And so the "phoney war" came to an end.
From opposite ends of our huge altar the Dean and I offered the Eucharist livestreamed on Mothering Sunday - the Mother Church of the diocese striving to continue to feed her children scattered in diaspora - and then there was just one more day of opening before lock-down was introduced.
I left the Cathedral to take a short, simple funeral for a long-standing member of the congregation whose death had nothing to do with covid 19 - but whose service was the first limited by the constraints of social distancing and the need to keep things moving because already demand for slots at the crem was beginning to grow...
With no particular thought, I added a few extra things to my bag. I wouldn't go back to my desk that afternoon...and I had a feeling that it might be a while before I was there again. I had no idea, though, quite how long...
That night the Prime Minister announced lockdown, the building was closed and we moved into a new phase of this extraordinary season. Now it was "home alone" for me and the dogs and I was so incredibly thankful for the temporary permission given by our bishops to preside alone...We continued our newly formed practice of offering Morning Prayer with Communion each day at 9.15 and began to see new communities forming around that service, as friends and congregation members and unknown visitors stumbled across us on Facebook and a little flight of hearts and thumbs up travelled up our screens. Libby and Willow began to experiment with canine contributions to worship, while Figaro did all that he could to sabotage it by leaping onto the tripod and ensuring that the phone was never quite straight...
To my surprise, I began to value this experience tremendously. It was indeed vicarious worship - but with more sense of a congregation present than sometimes when they are sitting in the far distant back rows of the nave...The regular need to stop and pray gave structure to days that might otherwise have slipped into free fall...And I loved that I was now in touch with people who had been part of my journey at many different stages - that for this season, we were worshipping together. I never once as I presided at Communion felt even notionally alone.

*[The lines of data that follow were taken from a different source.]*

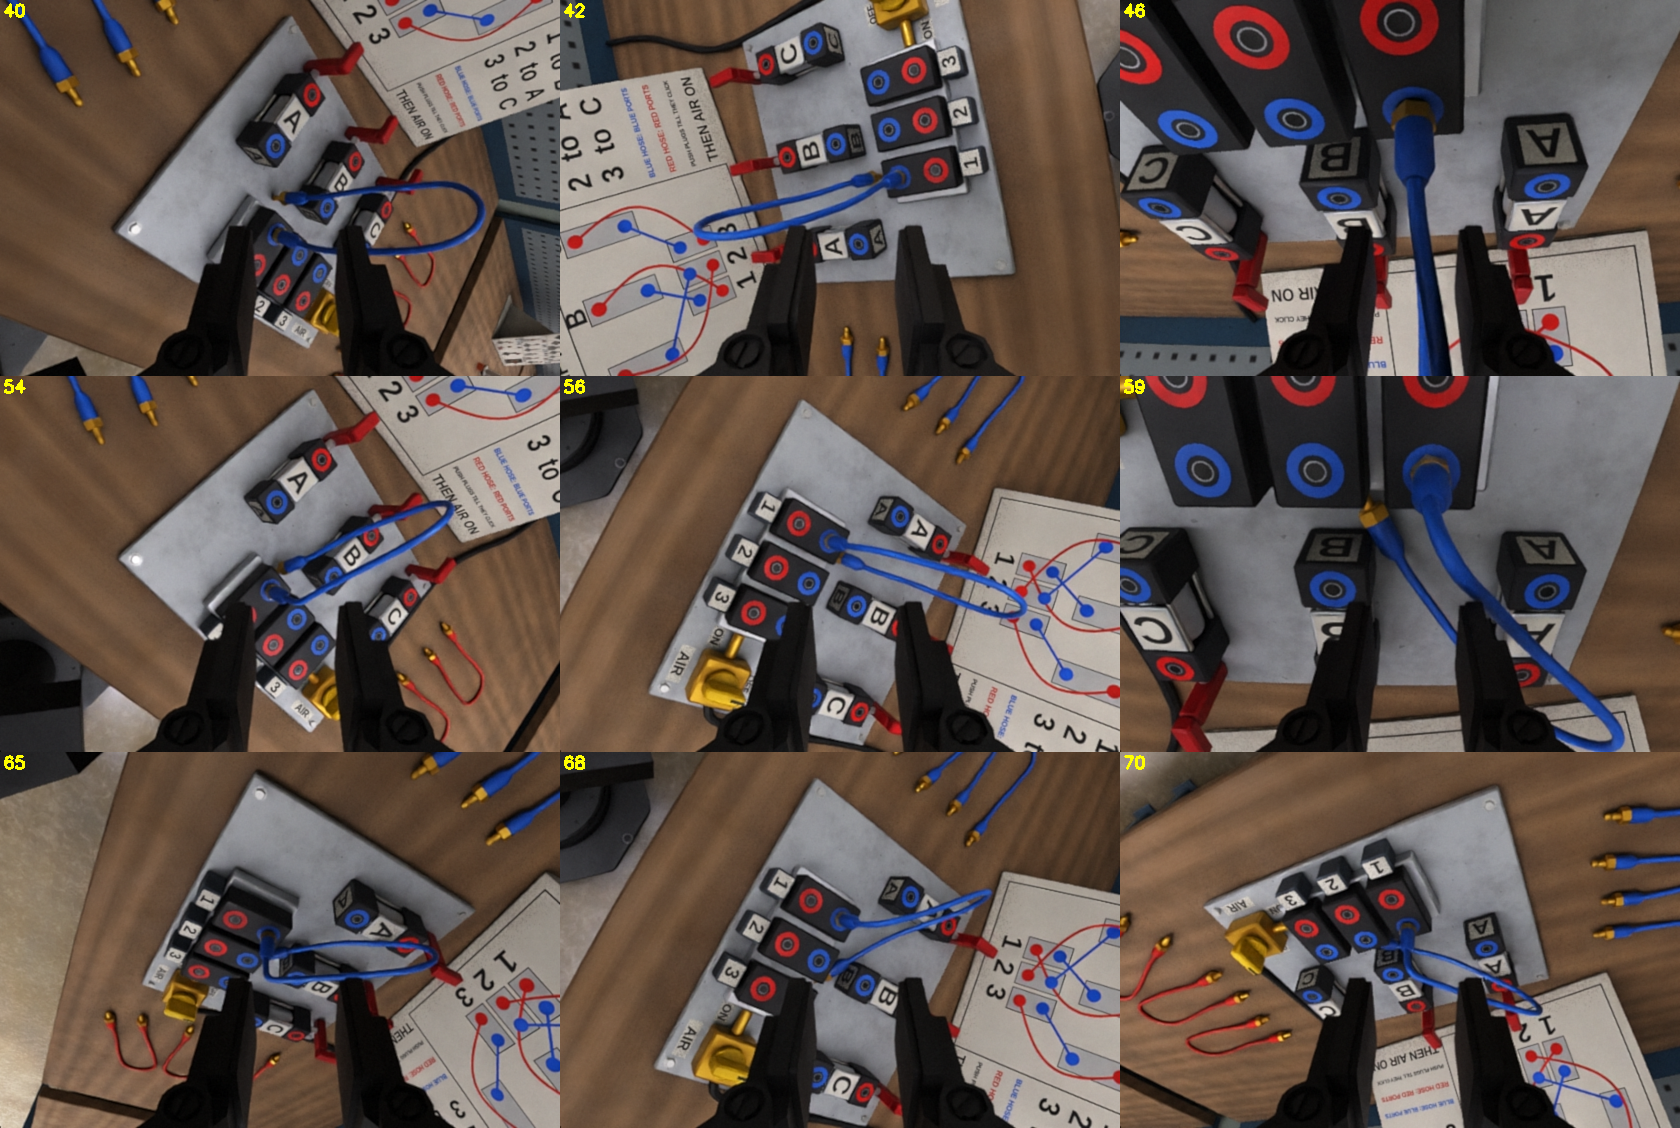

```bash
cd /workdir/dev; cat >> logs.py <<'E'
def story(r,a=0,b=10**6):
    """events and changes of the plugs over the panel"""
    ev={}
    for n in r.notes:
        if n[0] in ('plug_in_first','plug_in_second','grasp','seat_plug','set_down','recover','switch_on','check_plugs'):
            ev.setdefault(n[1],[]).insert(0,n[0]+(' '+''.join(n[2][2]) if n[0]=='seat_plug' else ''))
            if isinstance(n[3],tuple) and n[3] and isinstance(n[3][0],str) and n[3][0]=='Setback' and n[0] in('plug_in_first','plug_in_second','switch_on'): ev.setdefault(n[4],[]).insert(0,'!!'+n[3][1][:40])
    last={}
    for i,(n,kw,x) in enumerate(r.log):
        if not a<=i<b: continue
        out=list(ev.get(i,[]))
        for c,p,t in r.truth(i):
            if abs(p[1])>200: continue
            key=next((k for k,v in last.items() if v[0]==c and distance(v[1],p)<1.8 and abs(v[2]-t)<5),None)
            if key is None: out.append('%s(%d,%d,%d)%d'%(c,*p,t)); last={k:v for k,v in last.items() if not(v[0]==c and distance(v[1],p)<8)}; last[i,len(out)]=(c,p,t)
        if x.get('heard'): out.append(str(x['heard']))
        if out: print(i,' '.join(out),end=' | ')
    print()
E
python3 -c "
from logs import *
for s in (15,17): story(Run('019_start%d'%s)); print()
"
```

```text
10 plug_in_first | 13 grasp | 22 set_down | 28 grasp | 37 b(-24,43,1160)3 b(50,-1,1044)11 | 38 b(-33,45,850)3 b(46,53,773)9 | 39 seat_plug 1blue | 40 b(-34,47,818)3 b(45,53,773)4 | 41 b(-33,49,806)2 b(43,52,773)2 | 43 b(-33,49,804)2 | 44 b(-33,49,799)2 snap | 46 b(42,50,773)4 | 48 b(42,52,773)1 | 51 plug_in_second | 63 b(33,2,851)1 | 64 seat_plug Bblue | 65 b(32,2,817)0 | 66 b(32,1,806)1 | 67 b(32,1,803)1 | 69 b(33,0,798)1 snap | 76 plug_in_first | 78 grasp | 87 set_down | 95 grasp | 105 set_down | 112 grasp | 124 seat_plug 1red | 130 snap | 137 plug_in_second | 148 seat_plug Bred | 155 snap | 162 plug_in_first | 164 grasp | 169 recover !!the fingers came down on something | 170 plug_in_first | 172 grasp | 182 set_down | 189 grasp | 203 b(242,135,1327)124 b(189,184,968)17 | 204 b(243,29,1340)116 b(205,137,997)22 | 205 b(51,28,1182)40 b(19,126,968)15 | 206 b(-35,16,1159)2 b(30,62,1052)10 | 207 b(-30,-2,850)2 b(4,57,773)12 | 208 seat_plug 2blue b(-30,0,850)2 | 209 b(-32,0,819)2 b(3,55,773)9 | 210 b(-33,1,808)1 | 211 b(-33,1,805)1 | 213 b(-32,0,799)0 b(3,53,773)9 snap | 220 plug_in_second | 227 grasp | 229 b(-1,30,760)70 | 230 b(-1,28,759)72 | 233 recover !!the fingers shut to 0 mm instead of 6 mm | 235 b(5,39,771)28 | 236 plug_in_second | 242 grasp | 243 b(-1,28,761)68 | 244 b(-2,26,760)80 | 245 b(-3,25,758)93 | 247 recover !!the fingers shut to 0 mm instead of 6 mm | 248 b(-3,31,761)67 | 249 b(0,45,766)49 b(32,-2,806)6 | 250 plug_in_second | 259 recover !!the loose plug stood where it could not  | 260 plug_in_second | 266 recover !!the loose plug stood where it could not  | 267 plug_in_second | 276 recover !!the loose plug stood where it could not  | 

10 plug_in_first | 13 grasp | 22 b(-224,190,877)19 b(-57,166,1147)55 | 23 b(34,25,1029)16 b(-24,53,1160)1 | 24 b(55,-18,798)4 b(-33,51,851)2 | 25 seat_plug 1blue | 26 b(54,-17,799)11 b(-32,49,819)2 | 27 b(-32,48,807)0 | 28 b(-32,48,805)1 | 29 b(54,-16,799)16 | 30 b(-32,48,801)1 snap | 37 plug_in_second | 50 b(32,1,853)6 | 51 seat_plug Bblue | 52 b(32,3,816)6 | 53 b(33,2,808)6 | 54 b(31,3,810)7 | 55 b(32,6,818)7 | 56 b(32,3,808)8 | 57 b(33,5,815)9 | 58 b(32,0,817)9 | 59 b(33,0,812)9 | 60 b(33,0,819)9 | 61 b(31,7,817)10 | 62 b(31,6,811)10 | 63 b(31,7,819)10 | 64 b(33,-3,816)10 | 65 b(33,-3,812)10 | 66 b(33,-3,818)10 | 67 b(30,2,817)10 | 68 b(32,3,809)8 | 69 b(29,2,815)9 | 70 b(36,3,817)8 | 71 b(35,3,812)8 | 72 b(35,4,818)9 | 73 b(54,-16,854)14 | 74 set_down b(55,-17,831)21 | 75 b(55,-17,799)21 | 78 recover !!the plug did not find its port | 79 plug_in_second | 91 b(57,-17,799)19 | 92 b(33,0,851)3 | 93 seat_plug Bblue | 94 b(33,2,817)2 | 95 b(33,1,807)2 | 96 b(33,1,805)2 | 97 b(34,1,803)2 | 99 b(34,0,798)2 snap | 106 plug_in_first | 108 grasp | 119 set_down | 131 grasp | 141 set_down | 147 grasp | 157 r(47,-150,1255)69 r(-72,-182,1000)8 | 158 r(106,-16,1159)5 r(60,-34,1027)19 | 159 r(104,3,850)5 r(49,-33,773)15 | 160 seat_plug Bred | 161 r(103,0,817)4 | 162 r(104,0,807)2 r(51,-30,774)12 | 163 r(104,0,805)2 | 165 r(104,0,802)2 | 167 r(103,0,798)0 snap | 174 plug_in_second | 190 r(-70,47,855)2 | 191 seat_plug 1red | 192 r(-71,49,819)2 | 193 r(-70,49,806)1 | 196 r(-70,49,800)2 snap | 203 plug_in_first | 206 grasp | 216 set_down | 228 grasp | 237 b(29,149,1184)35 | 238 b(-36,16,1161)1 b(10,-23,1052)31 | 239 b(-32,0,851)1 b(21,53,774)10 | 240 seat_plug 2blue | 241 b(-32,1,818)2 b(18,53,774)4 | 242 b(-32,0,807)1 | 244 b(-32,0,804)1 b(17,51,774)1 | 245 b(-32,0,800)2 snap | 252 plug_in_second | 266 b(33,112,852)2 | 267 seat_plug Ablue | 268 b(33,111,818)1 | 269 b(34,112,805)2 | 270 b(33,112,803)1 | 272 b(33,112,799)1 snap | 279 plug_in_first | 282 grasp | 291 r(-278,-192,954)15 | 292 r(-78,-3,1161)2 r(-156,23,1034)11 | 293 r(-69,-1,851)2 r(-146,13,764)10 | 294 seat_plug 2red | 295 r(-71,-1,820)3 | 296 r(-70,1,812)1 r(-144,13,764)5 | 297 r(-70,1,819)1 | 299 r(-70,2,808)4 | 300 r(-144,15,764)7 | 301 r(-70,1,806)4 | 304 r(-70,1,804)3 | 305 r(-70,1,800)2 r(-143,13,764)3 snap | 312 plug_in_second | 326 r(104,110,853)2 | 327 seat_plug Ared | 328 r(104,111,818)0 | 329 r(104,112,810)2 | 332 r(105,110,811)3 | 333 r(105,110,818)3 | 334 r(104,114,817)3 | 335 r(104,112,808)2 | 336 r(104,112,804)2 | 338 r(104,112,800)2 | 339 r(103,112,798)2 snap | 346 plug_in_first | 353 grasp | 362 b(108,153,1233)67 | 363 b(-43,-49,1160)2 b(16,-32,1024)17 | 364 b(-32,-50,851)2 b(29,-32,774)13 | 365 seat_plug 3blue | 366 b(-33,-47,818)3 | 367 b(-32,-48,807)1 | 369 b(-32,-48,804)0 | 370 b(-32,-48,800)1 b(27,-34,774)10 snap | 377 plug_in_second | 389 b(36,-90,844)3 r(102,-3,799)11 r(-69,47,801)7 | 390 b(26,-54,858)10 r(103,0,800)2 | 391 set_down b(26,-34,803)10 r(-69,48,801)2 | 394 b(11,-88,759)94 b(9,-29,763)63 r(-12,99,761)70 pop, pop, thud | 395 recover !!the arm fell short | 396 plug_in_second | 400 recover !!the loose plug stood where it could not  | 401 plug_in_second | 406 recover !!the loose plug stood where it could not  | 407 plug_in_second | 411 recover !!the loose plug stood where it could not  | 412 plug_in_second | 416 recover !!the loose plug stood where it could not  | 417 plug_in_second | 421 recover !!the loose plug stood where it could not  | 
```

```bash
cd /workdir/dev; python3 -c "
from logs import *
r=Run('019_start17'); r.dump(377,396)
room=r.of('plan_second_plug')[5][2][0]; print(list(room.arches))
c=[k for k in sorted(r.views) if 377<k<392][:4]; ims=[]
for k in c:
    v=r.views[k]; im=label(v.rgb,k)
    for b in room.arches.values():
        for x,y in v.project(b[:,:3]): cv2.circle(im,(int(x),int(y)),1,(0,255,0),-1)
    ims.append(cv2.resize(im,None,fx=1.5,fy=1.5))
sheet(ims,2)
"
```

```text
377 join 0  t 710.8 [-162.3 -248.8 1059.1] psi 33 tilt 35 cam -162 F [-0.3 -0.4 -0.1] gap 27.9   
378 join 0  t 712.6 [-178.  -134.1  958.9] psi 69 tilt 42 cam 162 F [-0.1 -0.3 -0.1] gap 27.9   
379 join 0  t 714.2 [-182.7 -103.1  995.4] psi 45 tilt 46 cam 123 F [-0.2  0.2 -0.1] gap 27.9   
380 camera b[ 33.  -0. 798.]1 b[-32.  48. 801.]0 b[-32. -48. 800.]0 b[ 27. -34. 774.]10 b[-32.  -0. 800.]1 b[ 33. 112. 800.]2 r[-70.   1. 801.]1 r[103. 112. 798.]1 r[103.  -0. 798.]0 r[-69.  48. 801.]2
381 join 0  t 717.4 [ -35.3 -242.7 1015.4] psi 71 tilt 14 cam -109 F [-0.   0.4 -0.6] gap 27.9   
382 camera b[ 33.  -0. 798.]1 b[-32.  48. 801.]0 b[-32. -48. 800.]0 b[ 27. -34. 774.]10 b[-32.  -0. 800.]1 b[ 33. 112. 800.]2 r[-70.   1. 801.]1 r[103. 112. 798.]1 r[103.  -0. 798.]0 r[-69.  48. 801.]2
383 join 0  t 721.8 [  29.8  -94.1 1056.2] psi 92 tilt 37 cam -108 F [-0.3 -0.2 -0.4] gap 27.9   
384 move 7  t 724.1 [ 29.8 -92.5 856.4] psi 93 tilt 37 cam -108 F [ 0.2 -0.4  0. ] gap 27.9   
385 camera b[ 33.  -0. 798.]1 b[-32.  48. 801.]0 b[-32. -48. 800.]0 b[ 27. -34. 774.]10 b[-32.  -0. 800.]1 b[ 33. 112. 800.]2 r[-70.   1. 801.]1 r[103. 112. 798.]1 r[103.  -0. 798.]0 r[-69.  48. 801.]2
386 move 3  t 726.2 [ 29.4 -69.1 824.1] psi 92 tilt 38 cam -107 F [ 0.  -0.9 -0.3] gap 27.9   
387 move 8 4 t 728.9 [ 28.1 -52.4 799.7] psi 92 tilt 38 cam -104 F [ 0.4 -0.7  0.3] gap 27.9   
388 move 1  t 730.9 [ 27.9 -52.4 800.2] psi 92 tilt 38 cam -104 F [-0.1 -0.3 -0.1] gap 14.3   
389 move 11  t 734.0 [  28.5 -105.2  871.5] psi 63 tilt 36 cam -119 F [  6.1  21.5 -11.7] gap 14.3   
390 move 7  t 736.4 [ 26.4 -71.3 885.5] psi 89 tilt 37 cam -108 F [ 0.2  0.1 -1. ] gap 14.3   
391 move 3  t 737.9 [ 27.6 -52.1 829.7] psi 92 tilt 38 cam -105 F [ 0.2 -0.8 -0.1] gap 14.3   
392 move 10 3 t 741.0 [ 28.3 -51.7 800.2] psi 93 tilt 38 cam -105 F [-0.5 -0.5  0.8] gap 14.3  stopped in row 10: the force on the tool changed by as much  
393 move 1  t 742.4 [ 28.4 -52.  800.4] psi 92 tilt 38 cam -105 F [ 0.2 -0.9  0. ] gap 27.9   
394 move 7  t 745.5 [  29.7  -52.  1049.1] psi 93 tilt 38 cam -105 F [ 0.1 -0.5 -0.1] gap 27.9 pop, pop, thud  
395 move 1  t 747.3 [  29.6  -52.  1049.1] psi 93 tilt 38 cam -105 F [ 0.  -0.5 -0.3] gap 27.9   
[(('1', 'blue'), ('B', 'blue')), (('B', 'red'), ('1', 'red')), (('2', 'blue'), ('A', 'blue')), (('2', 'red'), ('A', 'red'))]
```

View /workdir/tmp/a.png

I'd created a worship space in the dining room. The table was a good height and size. The mantelpiece was already home to many icons and I loved that I could look out the window and see down the road - my neighbours homes - people I didn't know well, but with whom I was newly connected in our shared experience of lockdown and whom I could, as I broke bread and drank wine, bring in prayer into the circle of God's love. It worked well as a space...but what changed it for me was the experience of UNmaking it on Maundy Thursday. We had worshipped together each evening through Holy Week, - with my dear friend Charlotte from our beautiful neighbour church, St Clare's at the Cathedral delivering the sort of addresses that were like lights placed thoughtfully to transform the darkest corners. We were in a definite rhythm of prayer and it felt good - even if it wasn't the way we usually spent Holy Week.
On Thursday, though, we were beset by technical woes. The Deanery internet is no more reliable than mine here and after a couple of attempts it became very obvious that we would not manage to livestream a zoom service that included other voices...The decision was made that the Dean would livestream to Facebook, Charlotte's pre-recorded address would be stitched in afterwards -...and so, for the first time in ordained life, I found myself with no active role in worship on Maundy Thursday - and feeling pretty desperate about it.
Enter two rather wonderful friends - both priests - who picked up my online wails of distress and offered to join me if I offered something online myself.
So that's what I did. And God was there and it was very very beautiful.
But it was what happened at the end that made this a watershed moment for me.
After we had read the Gospel of the Watch I stripped the altar, extinguished all my candles, took down each icon, removed everything that spoke of "church" and left it heaped to one side. I listened to Psalm 22 to the Wesley chant, as I do every year and as I unmade church that evening in the gathering dusk, that very ordinary dining room in my suburban semi became non-negotiably holy ground, as much church as anywhere I've been.
As I left the room in darkness at the end of the Watch, I did so on tiptoe - not wanting to disturb the deep layers of God's presence that I was suddenly and wonderfully aware of.
And all through Good Friday and Holy Saturday I passed the dining room door reverently, removing my shoes, knowing that this was ground.
In all the increasingly fraught and fevered debates about whether or not clergy should be allowed into their buildings to live stream from there, I've held on to that overwhelming sense of God's presence in my dining room. I couldn't ask for more than that...and the room has been changed forever by this season so that whatever comes next, I've received an unexpected but unmissable gift.
It can't "compete" with the layers of deep prayer that have shaped our ancient buildings, with their patina of prayer and worship offered and received, but it was all that I needed - a place where God's presence was undeniable, where I knew, and know, God was as inextricably connected in those small things which hint at the transcendent day by day.